The Duke: He is not a passive love interest. He pushes back, argues, solves things independently, and earns his place in the plot on the book’s terms rather than just Rainy’s.
Koshka: A nine-pound familiar who scouts ahead on missions, sits in fictional dukes’ top hats, and communicates primarily through pointed looks. He is both plot-useful and a pure pleasure to spend time with.
The mother subplot: Rainy’s grief over a mother she never knew gives the novel its emotional spine. The mystery of Ellery March’s missing year and the secret she hid in a Nancy Drew book is the best strand in the book, and Shaffer parcels it out with patience.
The meta-fictional ending: The final section lifts the story into something that questions its own fictional status in a way that feels earned rather than clever for cleverness’s sake.

Where the Spell Frays

No book at four stars is a flawless one, and The Book Witch by Meg Shaffer has a handful of places where the magic does not quite hold.
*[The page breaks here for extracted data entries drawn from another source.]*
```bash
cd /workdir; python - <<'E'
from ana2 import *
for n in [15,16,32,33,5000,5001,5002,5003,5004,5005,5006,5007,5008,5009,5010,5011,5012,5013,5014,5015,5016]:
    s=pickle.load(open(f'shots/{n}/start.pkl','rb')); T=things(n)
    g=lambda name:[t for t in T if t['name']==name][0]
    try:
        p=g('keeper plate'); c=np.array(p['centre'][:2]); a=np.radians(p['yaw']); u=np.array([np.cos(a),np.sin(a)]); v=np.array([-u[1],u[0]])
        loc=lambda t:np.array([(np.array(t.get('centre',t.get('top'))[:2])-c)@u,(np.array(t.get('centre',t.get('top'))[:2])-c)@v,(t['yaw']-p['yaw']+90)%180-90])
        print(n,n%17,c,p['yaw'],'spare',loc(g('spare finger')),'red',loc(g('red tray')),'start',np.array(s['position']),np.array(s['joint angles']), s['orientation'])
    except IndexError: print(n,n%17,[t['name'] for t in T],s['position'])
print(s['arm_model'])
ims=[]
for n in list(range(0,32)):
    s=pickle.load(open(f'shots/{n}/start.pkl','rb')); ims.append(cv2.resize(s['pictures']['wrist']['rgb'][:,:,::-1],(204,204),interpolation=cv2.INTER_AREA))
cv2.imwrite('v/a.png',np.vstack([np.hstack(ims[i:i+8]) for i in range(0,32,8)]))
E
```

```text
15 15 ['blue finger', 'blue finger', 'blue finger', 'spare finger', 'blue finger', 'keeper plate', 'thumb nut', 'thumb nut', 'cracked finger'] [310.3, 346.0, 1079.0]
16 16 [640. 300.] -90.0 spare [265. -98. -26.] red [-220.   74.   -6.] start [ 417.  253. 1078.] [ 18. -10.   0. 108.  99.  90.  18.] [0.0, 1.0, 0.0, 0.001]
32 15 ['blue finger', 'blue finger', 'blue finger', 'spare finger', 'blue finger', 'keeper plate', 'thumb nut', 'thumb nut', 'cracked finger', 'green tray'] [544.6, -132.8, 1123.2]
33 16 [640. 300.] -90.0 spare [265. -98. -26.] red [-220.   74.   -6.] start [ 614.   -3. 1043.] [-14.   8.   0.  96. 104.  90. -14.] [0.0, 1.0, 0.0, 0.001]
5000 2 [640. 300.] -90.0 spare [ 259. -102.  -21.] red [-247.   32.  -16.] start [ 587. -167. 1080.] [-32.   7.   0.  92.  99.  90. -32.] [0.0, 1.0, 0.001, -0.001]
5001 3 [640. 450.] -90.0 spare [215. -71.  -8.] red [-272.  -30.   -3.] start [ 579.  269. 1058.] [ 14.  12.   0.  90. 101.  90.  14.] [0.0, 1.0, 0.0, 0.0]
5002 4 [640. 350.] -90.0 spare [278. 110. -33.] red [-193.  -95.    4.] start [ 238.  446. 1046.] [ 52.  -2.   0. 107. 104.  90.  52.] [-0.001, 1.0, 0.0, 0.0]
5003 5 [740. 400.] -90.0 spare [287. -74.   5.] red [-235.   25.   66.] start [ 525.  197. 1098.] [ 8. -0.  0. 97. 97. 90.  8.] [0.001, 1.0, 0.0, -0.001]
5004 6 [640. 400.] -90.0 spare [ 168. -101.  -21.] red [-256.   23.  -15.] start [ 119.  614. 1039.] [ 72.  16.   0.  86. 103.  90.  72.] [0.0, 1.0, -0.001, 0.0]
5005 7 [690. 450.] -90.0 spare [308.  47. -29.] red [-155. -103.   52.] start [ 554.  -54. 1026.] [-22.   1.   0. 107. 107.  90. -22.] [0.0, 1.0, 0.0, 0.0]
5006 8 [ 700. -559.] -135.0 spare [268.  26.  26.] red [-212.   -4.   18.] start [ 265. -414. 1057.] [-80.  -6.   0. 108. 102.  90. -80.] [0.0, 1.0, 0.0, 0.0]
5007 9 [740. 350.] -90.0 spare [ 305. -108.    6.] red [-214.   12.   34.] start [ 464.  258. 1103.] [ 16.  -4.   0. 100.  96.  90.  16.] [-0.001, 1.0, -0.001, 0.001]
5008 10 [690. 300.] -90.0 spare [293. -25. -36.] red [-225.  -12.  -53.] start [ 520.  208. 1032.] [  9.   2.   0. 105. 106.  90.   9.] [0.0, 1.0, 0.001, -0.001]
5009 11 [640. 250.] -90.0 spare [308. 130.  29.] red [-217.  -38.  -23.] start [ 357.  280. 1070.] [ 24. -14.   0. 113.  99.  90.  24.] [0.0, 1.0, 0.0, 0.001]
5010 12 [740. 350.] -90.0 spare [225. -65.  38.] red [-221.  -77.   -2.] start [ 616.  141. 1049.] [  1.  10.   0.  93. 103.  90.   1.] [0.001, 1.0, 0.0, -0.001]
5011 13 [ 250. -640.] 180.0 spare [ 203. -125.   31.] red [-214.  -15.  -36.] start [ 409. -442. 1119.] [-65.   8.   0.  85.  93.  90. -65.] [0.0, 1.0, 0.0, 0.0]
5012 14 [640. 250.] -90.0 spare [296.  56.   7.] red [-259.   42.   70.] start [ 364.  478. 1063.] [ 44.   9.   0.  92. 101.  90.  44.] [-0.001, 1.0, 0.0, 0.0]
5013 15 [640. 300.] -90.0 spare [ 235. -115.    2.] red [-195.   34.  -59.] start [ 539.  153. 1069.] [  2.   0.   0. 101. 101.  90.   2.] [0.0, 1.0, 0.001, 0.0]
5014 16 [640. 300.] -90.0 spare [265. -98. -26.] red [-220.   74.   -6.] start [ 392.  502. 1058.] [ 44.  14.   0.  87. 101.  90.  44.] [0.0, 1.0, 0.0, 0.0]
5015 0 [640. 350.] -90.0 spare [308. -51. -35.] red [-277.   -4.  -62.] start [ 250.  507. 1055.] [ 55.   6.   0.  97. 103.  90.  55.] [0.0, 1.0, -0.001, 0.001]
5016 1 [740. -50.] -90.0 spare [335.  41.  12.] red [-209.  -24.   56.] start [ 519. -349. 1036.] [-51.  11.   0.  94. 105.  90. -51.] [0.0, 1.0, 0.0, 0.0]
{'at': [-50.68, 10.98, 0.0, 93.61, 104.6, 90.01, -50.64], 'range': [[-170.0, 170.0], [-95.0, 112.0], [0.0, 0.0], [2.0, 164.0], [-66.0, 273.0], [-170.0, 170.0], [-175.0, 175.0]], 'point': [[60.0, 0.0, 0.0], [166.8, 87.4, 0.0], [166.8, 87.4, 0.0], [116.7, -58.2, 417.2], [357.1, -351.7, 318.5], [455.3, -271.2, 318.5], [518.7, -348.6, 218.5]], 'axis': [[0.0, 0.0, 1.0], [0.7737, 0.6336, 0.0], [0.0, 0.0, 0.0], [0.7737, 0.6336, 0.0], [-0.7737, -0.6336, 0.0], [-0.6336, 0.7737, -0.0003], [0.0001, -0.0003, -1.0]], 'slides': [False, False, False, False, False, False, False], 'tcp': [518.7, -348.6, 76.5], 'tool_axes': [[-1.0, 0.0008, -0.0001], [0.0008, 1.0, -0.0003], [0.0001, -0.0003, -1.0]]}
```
Pacing in the middle third: The book settles into its cozy register so thoroughly early on that when the stakes genuinely rise, the shift feels slightly abrupt. The charm of the first hundred pages does some light work obscuring the fact that not much plot is moving.
Supporting characters: Dr. Fanshawe, Rainy’s boss, functions mainly as a scold and an obstacle. She has a meaningful role in the backstory, but she never develops much beyond her first impression. Penny, the new apprentice, has warmth but not depth.
The central mystery’s resolution: The explanation of what Rainy’s mother hid in the Nancy Drew book is inventive. It moves quickly over territory that deserves more room, and readers who have been carefully tracking the clues may feel the payoff is slightly rushed.
The tone ceiling: This is a cozy book at heart, which is not a flaw on its own, but readers looking for the mounting dread the Burner mythology could generate will find that Shaffer consistently chooses comfort over tension.

For the Insatiably Bookish: Similar Reads

If The Book Witch by Meg Shaffer has lodged itself in your reading brain, these are worth reaching for next:

Inkheart by Cornelia Funke: The foundational novel for readers who have always wanted to enter a story, with far more menace than Shaffer allows.
The Eyre Affair by Jasper Fforde: A crime-solving literary detective operating inside a world where fictional characters are legally protected beings. The closest tonal sibling to this book.
Piranesi by Susanna Clarke: A different and darker question about what happens to a person when fiction becomes reality.
The Ten Thousand Doors of January by Alix E. Harrow: Portal magic, an orphan uncovering family secrets, and the same conviction that stories are not decorative but essential.
Something Wicked This Way Comes by Ray Bradbury: Shaffer references it directly inside the novel, and the scene she borrows from deserves the original.

The Last Page

The Book Witch by Meg Shaffer opens with a line that doubles as a thesis: all stories are love stories if you love stories. By the final chapter, Shaffer has made that claim about as convincingly as a novel can. Rainy March is a heroine who breaks every rule she was trained to follow, not because she is reckless but because she has a more expansive idea of what those rules are trying to protect. That distinction is what gives the book its staying power. It is funny, sincere, and occasionally frustrating in equal measure, which, as any Ducky will tell you, is more or less what loving a good story always feels like.